The Medical Coding Case Study

Here's how these techniques work in practice. A medical coding startup needed AI to extract billing codes from doctor transcripts. The initial results were terrible, with little to no accuracy.

The solution combined multiple core techniques:

Step 1: Started with clear, specific instructions about the task and output format.

Step 2: Added a few-shot examples showing correct coding decisions with explanations.

Step 3: Include edge cases and tricky scenarios in the examples.

Result: 70% improvement in accuracy.

The key insight: the examples didn't just show what to do. They also showed the reasoning process behind each decision, helping the AI understand not just the patterns but the logic.

Combining Core Techniques

The most effective prompts often combine multiple techniques:

Zero-shot + Clarity: "Translate the following French text to English, maintaining the formal tone: [text]"

Few-shot + Specificity: Provide 3 examples of the exact format you want, then ask for the same format with new input.

Persona + Task + Examples: Set a role, define the task clearly, and show examples of success.
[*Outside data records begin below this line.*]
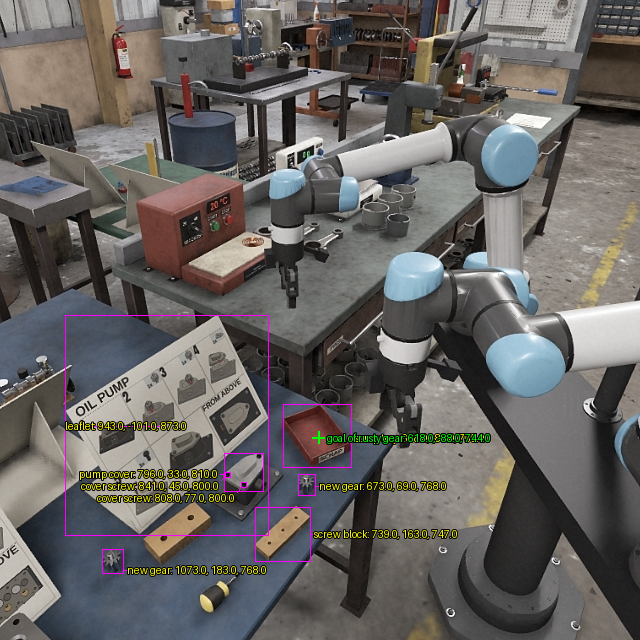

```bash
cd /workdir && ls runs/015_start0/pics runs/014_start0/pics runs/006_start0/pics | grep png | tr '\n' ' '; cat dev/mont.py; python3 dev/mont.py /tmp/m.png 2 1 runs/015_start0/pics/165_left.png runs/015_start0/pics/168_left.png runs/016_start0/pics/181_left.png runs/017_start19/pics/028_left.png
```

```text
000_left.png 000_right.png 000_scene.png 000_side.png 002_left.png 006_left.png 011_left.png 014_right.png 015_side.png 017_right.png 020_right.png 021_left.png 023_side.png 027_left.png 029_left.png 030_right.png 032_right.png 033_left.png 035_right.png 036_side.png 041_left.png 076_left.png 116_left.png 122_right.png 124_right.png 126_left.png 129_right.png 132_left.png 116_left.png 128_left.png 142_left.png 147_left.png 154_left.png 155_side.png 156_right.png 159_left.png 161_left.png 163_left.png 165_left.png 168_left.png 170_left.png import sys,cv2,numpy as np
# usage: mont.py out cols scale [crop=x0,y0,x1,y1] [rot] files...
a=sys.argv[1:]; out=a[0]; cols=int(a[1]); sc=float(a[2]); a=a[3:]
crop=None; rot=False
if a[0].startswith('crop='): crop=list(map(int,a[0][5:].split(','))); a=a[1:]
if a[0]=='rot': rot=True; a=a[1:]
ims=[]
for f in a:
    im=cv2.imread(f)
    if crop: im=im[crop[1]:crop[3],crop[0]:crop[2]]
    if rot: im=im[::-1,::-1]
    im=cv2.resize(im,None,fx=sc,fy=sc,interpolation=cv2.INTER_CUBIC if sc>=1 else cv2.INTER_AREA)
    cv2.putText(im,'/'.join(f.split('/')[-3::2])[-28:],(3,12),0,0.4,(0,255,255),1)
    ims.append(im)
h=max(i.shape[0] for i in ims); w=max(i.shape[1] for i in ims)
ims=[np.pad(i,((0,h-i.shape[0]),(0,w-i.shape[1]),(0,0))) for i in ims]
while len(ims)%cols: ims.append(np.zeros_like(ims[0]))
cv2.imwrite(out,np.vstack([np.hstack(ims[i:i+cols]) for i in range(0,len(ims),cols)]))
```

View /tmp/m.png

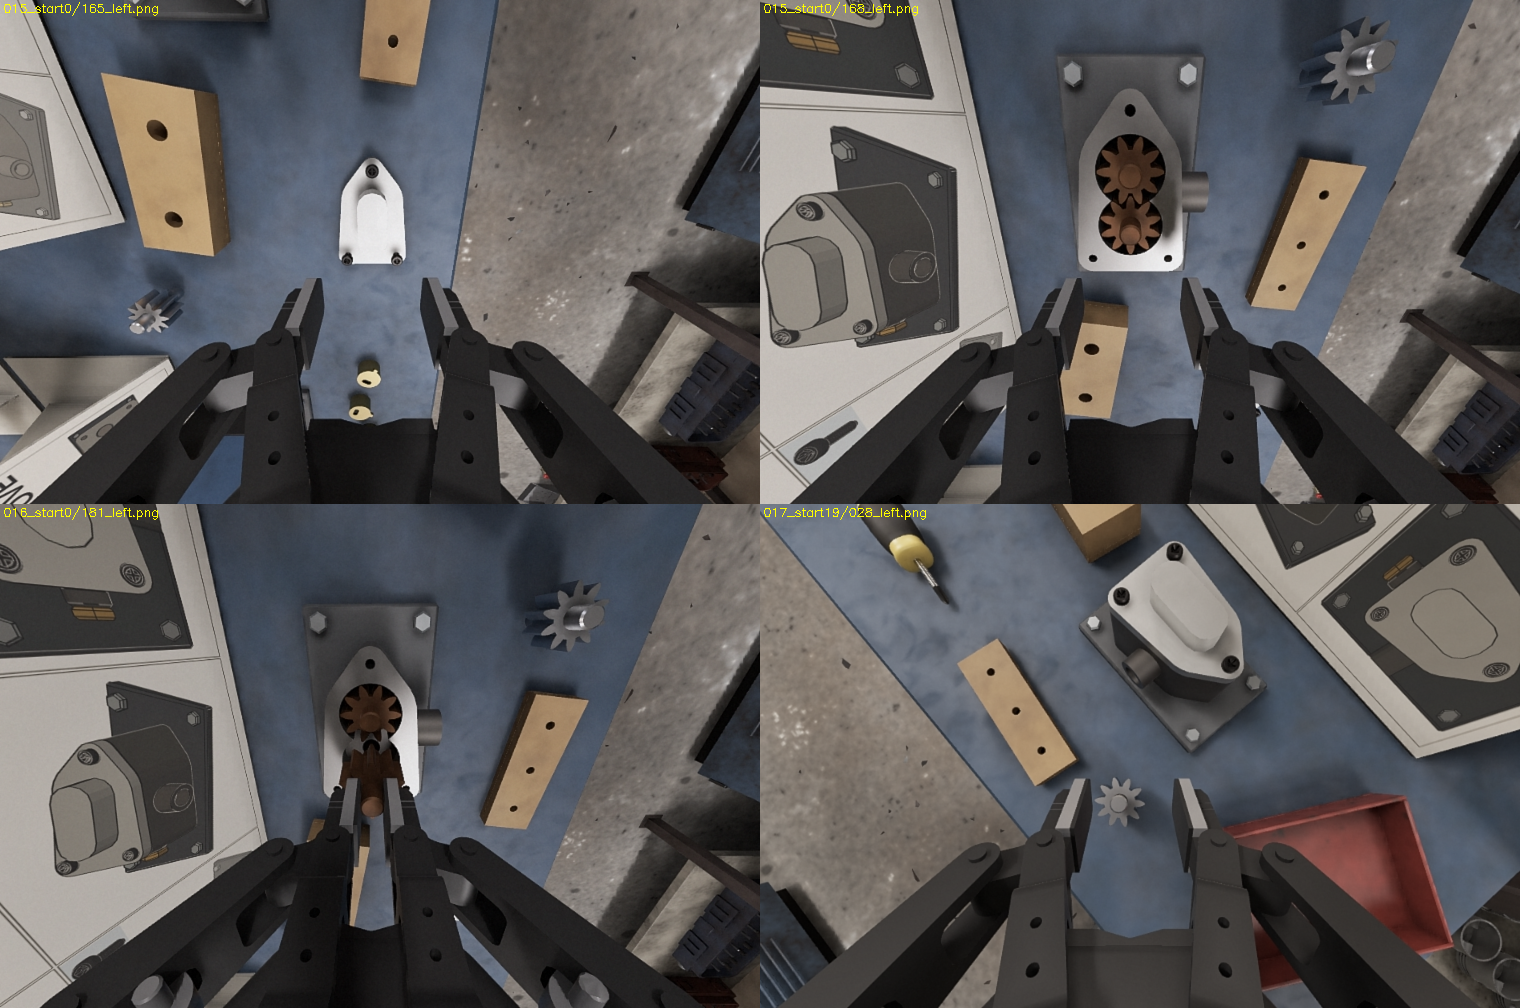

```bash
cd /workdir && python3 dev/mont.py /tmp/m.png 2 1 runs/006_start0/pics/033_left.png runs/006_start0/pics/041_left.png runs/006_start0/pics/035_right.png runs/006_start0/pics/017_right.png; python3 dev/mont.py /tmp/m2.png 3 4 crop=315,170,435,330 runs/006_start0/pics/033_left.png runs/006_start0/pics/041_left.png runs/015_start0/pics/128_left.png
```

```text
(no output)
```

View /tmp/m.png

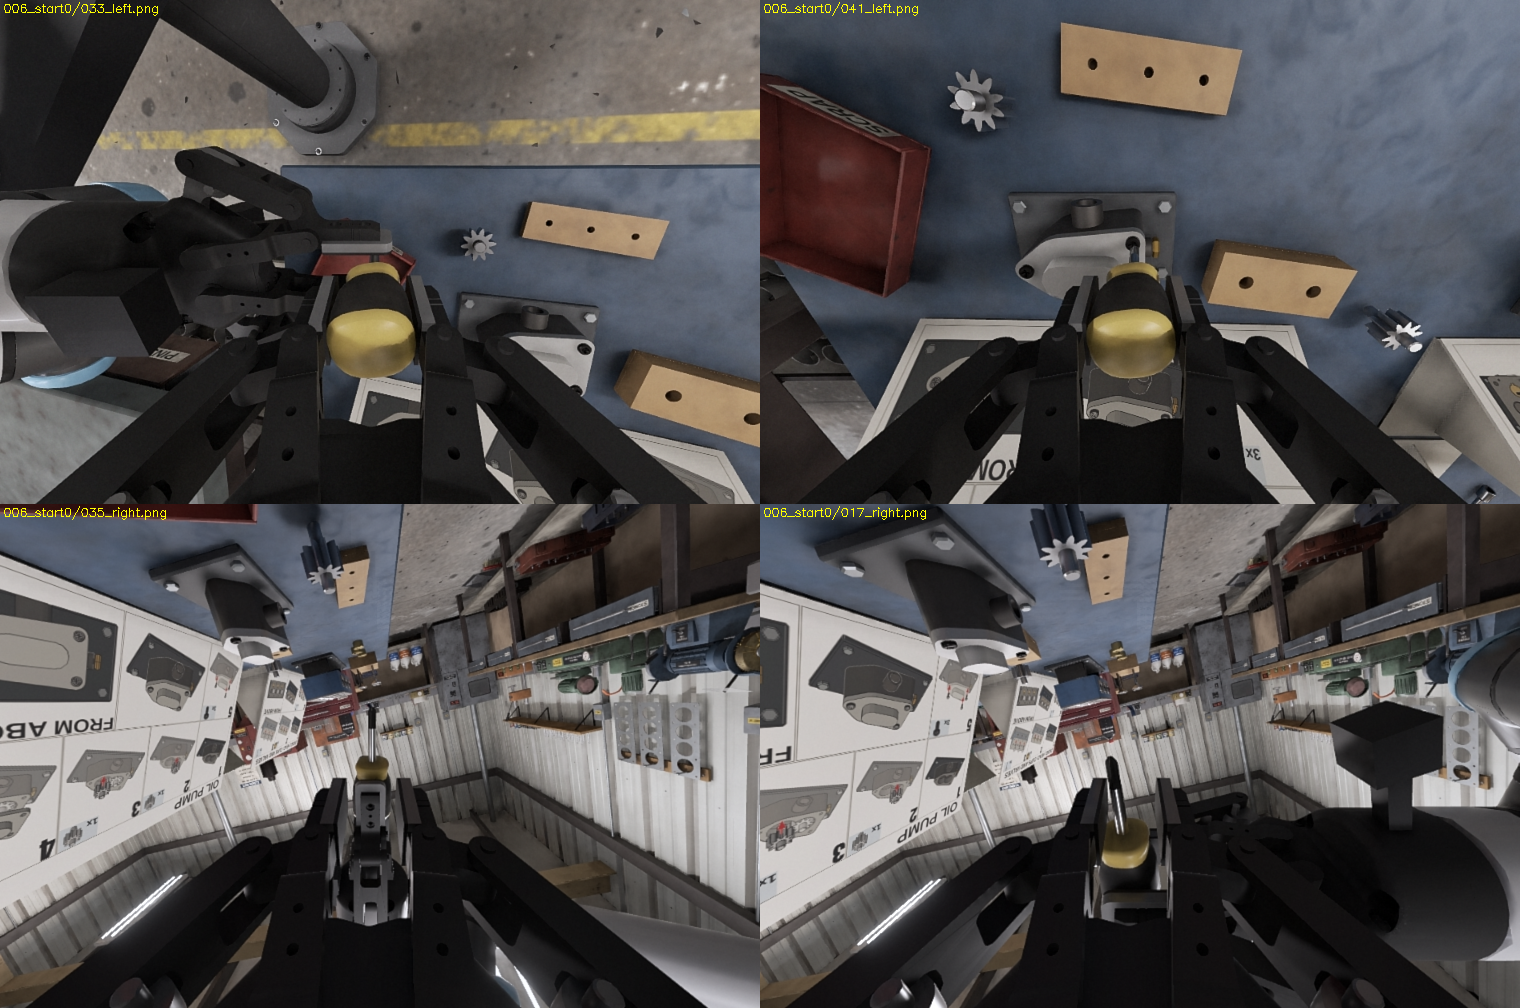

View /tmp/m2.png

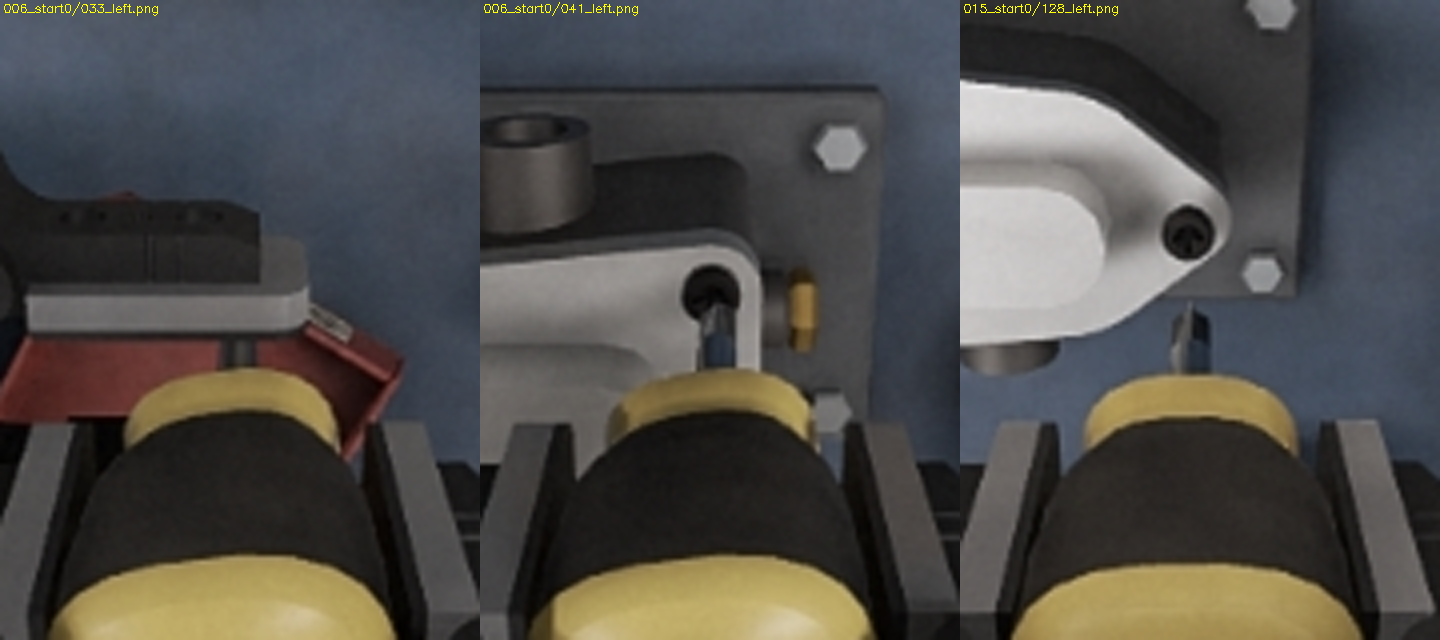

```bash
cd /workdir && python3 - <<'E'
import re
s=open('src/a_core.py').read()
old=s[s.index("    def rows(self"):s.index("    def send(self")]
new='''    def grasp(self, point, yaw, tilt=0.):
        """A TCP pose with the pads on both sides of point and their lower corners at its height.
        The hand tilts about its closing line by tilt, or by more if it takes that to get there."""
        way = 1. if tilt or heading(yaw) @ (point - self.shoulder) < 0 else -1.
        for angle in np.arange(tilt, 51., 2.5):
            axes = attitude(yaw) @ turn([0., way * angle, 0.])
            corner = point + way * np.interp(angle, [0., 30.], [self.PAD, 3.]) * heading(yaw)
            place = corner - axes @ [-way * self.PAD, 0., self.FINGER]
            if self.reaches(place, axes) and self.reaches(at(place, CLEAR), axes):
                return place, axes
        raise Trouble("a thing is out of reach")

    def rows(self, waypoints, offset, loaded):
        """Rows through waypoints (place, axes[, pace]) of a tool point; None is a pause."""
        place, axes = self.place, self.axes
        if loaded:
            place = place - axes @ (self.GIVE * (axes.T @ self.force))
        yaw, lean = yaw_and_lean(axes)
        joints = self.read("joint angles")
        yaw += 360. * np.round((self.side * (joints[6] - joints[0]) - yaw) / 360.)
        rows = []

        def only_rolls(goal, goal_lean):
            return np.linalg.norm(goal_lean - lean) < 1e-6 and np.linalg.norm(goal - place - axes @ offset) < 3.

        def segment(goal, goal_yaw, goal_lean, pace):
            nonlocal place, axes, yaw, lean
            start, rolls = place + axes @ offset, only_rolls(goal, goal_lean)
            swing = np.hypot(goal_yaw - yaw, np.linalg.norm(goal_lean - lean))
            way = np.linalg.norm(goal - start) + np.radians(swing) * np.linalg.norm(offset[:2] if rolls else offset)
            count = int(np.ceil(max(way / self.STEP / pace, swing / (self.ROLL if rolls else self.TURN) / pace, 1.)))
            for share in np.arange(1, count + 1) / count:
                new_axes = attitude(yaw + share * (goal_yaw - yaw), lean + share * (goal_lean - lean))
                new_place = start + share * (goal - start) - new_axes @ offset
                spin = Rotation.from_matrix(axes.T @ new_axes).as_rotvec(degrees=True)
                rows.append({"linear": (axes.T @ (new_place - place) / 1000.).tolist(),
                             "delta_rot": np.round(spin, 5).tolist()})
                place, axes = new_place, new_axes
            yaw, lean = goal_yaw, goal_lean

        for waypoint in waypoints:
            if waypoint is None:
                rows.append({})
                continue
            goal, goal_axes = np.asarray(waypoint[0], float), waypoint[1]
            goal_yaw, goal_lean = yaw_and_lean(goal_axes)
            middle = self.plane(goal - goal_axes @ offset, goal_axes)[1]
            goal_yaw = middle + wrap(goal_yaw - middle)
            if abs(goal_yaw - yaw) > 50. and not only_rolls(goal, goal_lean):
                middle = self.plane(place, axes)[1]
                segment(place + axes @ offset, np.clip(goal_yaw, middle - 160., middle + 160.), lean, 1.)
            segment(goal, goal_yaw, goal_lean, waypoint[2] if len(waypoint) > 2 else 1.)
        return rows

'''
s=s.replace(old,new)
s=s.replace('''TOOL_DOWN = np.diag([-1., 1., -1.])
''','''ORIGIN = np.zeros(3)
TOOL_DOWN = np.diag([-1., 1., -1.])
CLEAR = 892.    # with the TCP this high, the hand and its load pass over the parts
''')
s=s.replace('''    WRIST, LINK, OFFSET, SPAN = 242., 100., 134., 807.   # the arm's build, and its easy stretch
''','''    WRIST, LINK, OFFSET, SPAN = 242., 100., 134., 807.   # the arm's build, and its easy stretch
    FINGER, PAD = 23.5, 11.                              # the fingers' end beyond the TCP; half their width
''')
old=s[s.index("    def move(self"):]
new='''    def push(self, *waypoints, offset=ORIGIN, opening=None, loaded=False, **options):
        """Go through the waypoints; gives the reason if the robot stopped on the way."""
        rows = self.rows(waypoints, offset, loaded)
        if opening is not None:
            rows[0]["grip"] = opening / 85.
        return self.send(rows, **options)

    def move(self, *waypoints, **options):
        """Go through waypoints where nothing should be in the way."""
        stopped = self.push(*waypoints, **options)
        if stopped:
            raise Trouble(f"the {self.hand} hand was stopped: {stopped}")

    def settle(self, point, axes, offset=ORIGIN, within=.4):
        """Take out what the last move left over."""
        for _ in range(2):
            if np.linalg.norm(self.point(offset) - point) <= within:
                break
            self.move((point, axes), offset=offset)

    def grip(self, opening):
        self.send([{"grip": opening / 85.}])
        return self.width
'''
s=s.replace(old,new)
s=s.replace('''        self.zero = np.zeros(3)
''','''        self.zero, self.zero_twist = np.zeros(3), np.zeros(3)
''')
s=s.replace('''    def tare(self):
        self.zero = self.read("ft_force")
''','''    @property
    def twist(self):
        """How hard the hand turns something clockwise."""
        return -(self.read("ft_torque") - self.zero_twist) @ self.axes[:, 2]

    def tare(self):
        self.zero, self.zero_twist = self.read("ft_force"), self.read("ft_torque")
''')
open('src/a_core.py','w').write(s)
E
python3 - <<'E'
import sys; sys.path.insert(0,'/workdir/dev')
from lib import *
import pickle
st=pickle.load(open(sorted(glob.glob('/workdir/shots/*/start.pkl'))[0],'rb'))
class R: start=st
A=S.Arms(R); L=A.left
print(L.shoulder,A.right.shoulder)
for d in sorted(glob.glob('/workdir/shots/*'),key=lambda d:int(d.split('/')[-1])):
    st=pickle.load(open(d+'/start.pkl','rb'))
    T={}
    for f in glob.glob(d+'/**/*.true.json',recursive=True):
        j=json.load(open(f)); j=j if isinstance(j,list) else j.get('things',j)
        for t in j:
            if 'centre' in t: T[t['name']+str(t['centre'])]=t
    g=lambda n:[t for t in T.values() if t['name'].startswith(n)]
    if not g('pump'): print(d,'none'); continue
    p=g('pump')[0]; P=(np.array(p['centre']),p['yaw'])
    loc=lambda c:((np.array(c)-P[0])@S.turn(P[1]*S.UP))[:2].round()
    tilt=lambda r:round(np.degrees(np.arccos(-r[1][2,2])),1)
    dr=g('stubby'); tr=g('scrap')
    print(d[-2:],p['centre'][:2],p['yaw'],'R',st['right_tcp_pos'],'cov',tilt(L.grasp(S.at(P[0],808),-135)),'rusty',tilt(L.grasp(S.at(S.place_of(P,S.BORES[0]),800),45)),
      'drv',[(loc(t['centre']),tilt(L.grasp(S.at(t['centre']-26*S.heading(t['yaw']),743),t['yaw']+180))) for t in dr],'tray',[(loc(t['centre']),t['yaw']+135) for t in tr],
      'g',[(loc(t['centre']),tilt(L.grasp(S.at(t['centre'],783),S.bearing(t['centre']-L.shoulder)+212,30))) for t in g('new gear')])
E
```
When Core Techniques Aren't Enough

These core techniques handle most everyday prompt engineering needs. But sometimes you need more sophisticated approaches:

  • When the task requires complex reasoning
  • When you need the AI to check its own work
  • When simple examples don't capture the full complexity
  • When you're building production systems that need reliability

That's when you move to advanced techniques. But master these core approaches first. They're the foundation everything else builds on.

Practice Exercise

Try this exercise to cement your understanding:

  1. Pick a task you do regularly (writing emails, analysing data, creating content)
  2. Write a zero-shot prompt for it
  3. Add 2-3 examples to make it a few-shot
  4. Apply the clarity principle to make instructions more specific
  5. Compare the results

You'll likely see dramatic improvements just from this simple progression.